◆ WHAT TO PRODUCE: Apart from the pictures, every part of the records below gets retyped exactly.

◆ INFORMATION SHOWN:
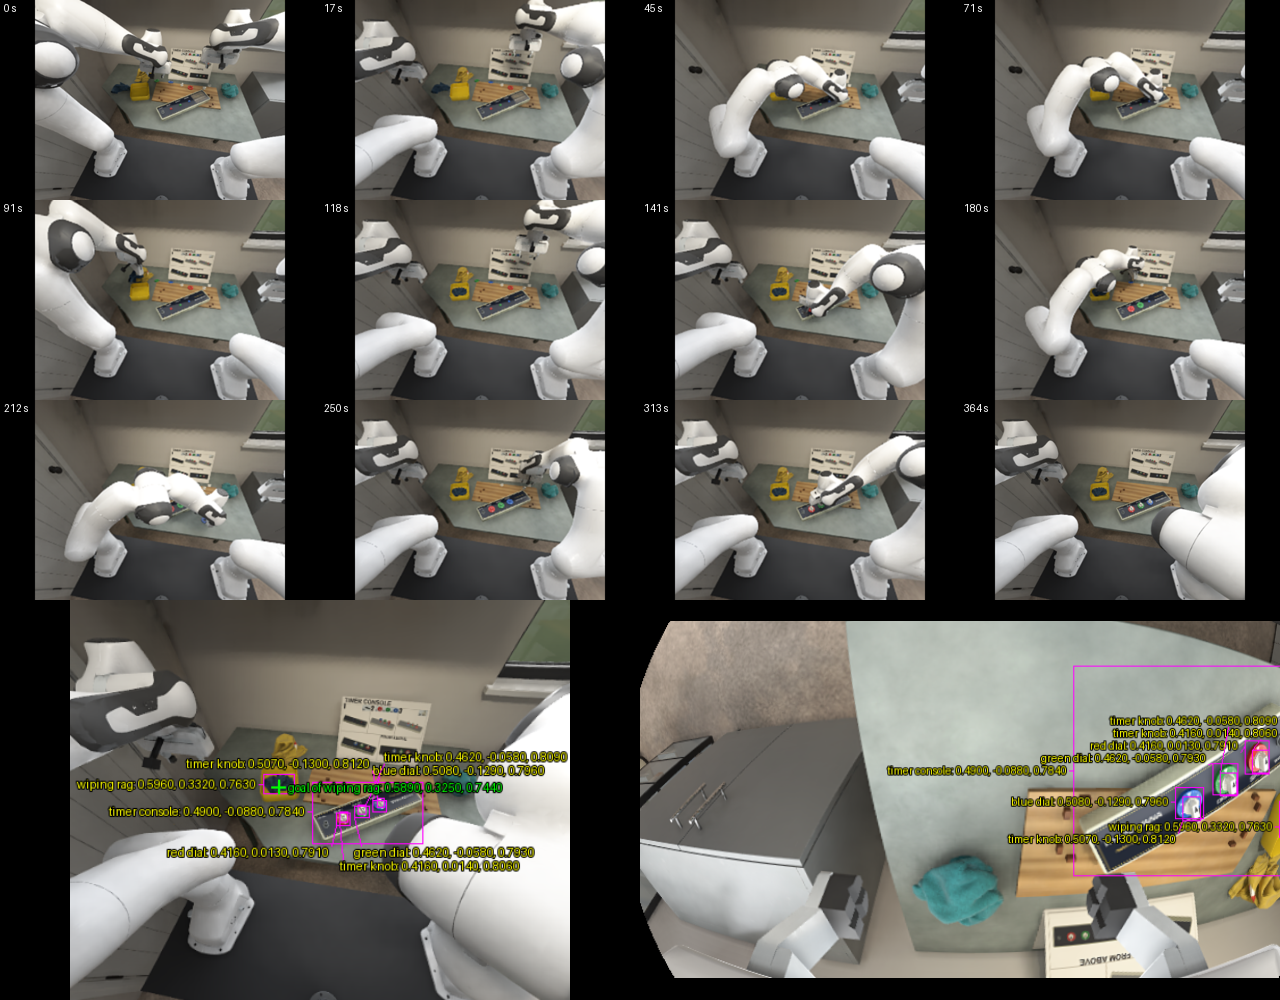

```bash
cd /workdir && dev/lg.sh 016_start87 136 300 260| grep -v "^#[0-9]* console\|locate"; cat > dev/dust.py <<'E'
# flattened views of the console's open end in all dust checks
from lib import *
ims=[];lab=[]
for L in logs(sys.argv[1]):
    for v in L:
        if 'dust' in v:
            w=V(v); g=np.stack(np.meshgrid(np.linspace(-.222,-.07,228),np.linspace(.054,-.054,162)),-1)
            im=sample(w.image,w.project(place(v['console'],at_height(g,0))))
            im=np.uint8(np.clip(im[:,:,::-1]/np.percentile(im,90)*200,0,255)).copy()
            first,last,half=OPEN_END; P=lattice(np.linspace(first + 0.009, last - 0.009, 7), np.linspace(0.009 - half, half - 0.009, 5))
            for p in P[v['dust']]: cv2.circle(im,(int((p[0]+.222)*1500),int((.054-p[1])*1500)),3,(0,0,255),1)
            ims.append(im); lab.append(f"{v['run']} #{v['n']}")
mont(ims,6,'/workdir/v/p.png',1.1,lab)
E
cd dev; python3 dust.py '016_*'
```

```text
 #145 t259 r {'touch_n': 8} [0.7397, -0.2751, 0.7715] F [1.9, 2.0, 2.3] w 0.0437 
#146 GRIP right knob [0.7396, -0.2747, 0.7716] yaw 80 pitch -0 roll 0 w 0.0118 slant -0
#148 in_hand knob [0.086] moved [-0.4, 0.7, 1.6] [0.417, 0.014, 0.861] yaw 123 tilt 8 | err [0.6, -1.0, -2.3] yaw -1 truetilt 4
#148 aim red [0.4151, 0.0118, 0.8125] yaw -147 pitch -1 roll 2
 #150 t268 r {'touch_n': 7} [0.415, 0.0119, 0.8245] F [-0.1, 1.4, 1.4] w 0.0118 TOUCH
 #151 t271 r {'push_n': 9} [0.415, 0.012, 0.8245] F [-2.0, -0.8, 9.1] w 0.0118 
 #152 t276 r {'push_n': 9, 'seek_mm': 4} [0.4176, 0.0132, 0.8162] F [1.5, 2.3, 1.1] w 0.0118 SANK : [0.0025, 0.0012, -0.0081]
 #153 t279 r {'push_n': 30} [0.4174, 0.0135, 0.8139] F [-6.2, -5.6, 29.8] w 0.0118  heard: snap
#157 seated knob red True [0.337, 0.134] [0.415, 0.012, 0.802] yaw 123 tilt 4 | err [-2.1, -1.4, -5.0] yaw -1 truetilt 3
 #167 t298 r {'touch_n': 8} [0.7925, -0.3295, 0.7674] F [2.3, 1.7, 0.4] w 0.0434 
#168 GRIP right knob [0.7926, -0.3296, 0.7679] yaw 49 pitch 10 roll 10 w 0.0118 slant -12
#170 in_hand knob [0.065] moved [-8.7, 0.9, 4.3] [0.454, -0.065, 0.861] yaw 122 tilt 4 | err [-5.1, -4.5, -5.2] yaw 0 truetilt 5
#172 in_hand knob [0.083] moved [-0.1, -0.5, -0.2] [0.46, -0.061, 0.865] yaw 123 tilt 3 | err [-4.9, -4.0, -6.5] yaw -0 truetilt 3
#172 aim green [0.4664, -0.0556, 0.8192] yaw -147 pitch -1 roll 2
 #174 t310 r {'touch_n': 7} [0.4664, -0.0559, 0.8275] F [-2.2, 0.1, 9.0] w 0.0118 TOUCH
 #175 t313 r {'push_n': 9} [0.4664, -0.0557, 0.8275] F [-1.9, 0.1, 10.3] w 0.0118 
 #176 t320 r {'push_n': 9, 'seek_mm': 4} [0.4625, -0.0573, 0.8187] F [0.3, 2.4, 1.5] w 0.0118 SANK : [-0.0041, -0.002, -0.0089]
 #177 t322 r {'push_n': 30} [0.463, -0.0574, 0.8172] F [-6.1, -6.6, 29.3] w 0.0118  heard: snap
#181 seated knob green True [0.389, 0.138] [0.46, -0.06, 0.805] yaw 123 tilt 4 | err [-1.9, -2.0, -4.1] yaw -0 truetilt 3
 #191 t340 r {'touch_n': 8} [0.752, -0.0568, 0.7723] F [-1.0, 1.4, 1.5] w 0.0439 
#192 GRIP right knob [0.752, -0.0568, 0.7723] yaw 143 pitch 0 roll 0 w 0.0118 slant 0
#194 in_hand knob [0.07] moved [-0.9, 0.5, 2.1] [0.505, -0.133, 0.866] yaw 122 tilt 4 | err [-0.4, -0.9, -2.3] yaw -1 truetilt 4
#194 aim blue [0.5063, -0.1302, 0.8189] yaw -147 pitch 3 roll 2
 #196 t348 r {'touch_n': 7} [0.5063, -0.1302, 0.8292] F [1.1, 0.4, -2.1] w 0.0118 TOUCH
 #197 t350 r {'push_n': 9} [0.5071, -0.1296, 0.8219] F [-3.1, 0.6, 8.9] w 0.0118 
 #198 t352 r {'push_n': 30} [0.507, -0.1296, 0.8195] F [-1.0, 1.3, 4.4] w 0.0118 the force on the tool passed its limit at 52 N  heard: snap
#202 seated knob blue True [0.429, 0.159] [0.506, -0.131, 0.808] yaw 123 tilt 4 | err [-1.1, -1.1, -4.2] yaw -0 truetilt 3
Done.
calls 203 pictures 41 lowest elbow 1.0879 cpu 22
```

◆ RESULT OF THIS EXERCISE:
```bash
cd /workdir && dev/lg.sh 016_start87 136 300 260| grep -v "^#[0-9]* console\|locate"; cat > dev/dust.py <<'E'
# flattened views of the console's open end in all dust checks
from lib import *
ims=[];lab=[]
for L in logs(sys.argv[1]):
    for v in L:
        if 'dust' in v:
            w=V(v); g=np.stack(np.meshgrid(np.linspace(-.222,-.07,228),np.linspace(.054,-.054,162)),-1)
            im=sample(w.image,w.project(place(v['console'],at_height(g,0))))
            im=np.uint8(np.clip(im[:,:,::-1]/np.percentile(im,90)*200,0,255)).copy()
            first,last,half=OPEN_END; P=lattice(np.linspace(first + 0.009, last - 0.009, 7), np.linspace(0.009 - half, half - 0.009, 5))
            for p in P[v['dust']]: cv2.circle(im,(int((p[0]+.222)*1500),int((.054-p[1])*1500)),3,(0,0,255),1)
            ims.append(im); lab.append(f"{v['run']} #{v['n']}")
mont(ims,6,'/workdir/v/p.png',1.1,lab)
E
cd dev; python3 dust.py '016_*'
```

```text
 #145 t259 r {'touch_n': 8} [0.7397, -0.2751, 0.7715] F [1.9, 2.0, 2.3] w 0.0437 
#146 GRIP right knob [0.7396, -0.2747, 0.7716] yaw 80 pitch -0 roll 0 w 0.0118 slant -0
#148 in_hand knob [0.086] moved [-0.4, 0.7, 1.6] [0.417, 0.014, 0.861] yaw 123 tilt 8 | err [0.6, -1.0, -2.3] yaw -1 truetilt 4
#148 aim red [0.4151, 0.0118, 0.8125] yaw -147 pitch -1 roll 2
 #150 t268 r {'touch_n': 7} [0.415, 0.0119, 0.8245] F [-0.1, 1.4, 1.4] w 0.0118 TOUCH
 #151 t271 r {'push_n': 9} [0.415, 0.012, 0.8245] F [-2.0, -0.8, 9.1] w 0.0118 
 #152 t276 r {'push_n': 9, 'seek_mm': 4} [0.4176, 0.0132, 0.8162] F [1.5, 2.3, 1.1] w 0.0118 SANK : [0.0025, 0.0012, -0.0081]
 #153 t279 r {'push_n': 30} [0.4174, 0.0135, 0.8139] F [-6.2, -5.6, 29.8] w 0.0118  heard: snap
#157 seated knob red True [0.337, 0.134] [0.415, 0.012, 0.802] yaw 123 tilt 4 | err [-2.1, -1.4, -5.0] yaw -1 truetilt 3
 #167 t298 r {'touch_n': 8} [0.7925, -0.3295, 0.7674] F [2.3, 1.7, 0.4] w 0.0434 
#168 GRIP right knob [0.7926, -0.3296, 0.7679] yaw 49 pitch 10 roll 10 w 0.0118 slant -12
#170 in_hand knob [0.065] moved [-8.7, 0.9, 4.3] [0.454, -0.065, 0.861] yaw 122 tilt 4 | err [-5.1, -4.5, -5.2] yaw 0 truetilt 5
#172 in_hand knob [0.083] moved [-0.1, -0.5, -0.2] [0.46, -0.061, 0.865] yaw 123 tilt 3 | err [-4.9, -4.0, -6.5] yaw -0 truetilt 3
#172 aim green [0.4664, -0.0556, 0.8192] yaw -147 pitch -1 roll 2
 #174 t310 r {'touch_n': 7} [0.4664, -0.0559, 0.8275] F [-2.2, 0.1, 9.0] w 0.0118 TOUCH
 #175 t313 r {'push_n': 9} [0.4664, -0.0557, 0.8275] F [-1.9, 0.1, 10.3] w 0.0118 
 #176 t320 r {'push_n': 9, 'seek_mm': 4} [0.4625, -0.0573, 0.8187] F [0.3, 2.4, 1.5] w 0.0118 SANK : [-0.0041, -0.002, -0.0089]
 #177 t322 r {'push_n': 30} [0.463, -0.0574, 0.8172] F [-6.1, -6.6, 29.3] w 0.0118  heard: snap
#181 seated knob green True [0.389, 0.138] [0.46, -0.06, 0.805] yaw 123 tilt 4 | err [-1.9, -2.0, -4.1] yaw -0 truetilt 3
 #191 t340 r {'touch_n': 8} [0.752, -0.0568, 0.7723] F [-1.0, 1.4, 1.5] w 0.0439 
#192 GRIP right knob [0.752, -0.0568, 0.7723] yaw 143 pitch 0 roll 0 w 0.0118 slant 0
#194 in_hand knob [0.07] moved [-0.9, 0.5, 2.1] [0.505, -0.133, 0.866] yaw 122 tilt 4 | err [-0.4, -0.9, -2.3] yaw -1 truetilt 4
#194 aim blue [0.5063, -0.1302, 0.8189] yaw -147 pitch 3 roll 2
 #196 t348 r {'touch_n': 7} [0.5063, -0.1302, 0.8292] F [1.1, 0.4, -2.1] w 0.0118 TOUCH
 #197 t350 r {'push_n': 9} [0.5071, -0.1296, 0.8219] F [-3.1, 0.6, 8.9] w 0.0118 
 #198 t352 r {'push_n': 30} [0.507, -0.1296, 0.8195] F [-1.0, 1.3, 4.4] w 0.0118 the force on the tool passed its limit at 52 N  heard: snap
#202 seated knob blue True [0.429, 0.159] [0.506, -0.131, 0.808] yaw 123 tilt 4 | err [-1.1, -1.1, -4.2] yaw -0 truetilt 3
Done.
calls 203 pictures 41 lowest elbow 1.0879 cpu 22
```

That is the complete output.